Kaum ein Tier ist so auf den Dauerlauf optimiert wie der Mensch. Darum könnten wir fast jede Beute zu Tode hetzen. Aber taten unsere Vorfahren das auch? Im Streit um diese alte Hypothese gibt es nun neue Argumente.
Ein Rentierbulle im Schnee
Auch in nördlichen Regionen fanden die Autoren Hinweise auf Ausdauerjagden. Jäger stellten mit Hilfe von Schneeschuhen den Rentieren nach, bis diese vor Erschöpfung zusammenbrachen.
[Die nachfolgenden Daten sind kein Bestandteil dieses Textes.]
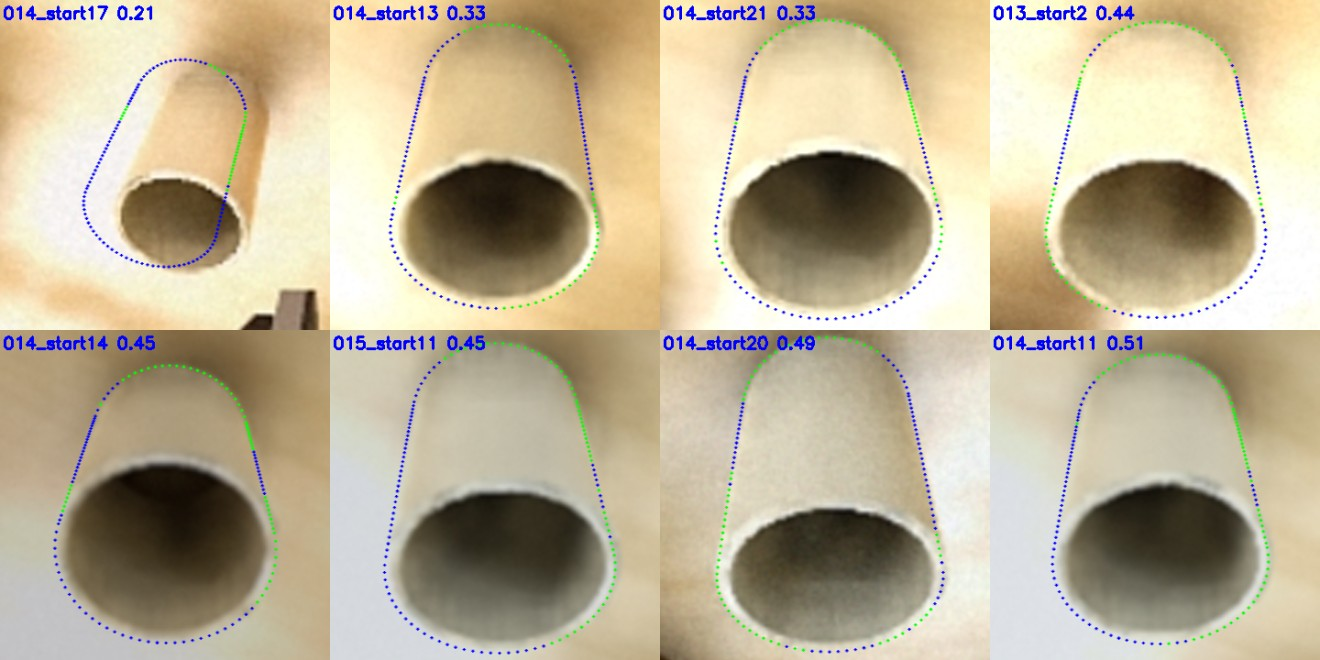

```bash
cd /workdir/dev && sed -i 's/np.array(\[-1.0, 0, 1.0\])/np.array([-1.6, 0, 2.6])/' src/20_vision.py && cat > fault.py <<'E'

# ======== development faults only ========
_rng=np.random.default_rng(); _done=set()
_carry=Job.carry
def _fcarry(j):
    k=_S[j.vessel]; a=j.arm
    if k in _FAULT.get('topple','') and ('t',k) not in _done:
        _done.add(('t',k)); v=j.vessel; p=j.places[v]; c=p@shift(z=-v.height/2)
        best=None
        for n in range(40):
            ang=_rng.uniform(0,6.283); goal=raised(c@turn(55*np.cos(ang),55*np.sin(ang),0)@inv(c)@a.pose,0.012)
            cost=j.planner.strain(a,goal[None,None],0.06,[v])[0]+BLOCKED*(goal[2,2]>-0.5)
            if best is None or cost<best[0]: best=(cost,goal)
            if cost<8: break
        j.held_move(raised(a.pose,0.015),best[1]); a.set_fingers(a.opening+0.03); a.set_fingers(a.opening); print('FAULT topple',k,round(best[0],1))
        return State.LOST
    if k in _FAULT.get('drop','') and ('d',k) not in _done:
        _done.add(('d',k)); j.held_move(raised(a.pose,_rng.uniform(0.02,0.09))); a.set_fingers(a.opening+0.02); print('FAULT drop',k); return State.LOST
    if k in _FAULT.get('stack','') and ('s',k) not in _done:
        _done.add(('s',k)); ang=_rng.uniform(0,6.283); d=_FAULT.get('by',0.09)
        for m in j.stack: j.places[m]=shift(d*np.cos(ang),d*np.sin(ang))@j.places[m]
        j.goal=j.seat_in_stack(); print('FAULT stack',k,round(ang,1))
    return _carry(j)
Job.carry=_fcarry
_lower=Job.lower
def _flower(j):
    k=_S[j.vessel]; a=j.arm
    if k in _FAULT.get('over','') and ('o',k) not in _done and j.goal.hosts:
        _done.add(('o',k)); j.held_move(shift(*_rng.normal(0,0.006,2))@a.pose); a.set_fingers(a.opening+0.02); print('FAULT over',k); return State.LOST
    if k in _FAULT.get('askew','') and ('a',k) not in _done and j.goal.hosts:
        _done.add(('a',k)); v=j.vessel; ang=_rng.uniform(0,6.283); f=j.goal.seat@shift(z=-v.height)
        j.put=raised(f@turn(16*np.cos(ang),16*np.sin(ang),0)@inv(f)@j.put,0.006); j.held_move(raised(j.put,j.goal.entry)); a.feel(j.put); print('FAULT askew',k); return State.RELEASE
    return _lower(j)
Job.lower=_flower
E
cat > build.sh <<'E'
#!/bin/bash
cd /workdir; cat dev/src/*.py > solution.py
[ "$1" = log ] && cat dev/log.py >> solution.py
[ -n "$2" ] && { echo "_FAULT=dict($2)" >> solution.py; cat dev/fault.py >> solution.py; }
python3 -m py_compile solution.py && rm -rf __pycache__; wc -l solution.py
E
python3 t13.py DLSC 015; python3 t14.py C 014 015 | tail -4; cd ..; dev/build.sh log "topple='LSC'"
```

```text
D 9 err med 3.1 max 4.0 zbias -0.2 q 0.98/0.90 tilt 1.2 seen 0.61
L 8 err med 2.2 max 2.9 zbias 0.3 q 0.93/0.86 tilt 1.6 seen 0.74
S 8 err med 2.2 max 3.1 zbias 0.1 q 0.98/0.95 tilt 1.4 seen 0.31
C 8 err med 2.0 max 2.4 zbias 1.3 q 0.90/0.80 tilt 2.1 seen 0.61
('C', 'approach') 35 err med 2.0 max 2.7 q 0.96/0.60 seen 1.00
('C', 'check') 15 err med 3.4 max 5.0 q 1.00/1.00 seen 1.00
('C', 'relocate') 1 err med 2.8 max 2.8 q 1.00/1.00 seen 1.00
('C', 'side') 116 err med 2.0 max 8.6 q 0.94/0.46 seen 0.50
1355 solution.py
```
Evolutionär betrachtet ist der Mensch ein hochgradig spezialisierter und im Tierreich nahezu einzigartiger Ausdauerläufer. Wenn es darum geht, große Distanzen im Laufschritt zurückzulegen, kann er es mit praktisch jedem anderen Tier aufnehmen, sogar mit Pferden. Das verdankt er unter anderem seinem aufrechten Gang, der speziellen Anordnung der Muskulatur, der Zusammensetzung der Muskelfasern und nicht zuletzt der Fähigkeit, durch Schwitzen den eigenen Körper schnell und stark herunterzukühlen.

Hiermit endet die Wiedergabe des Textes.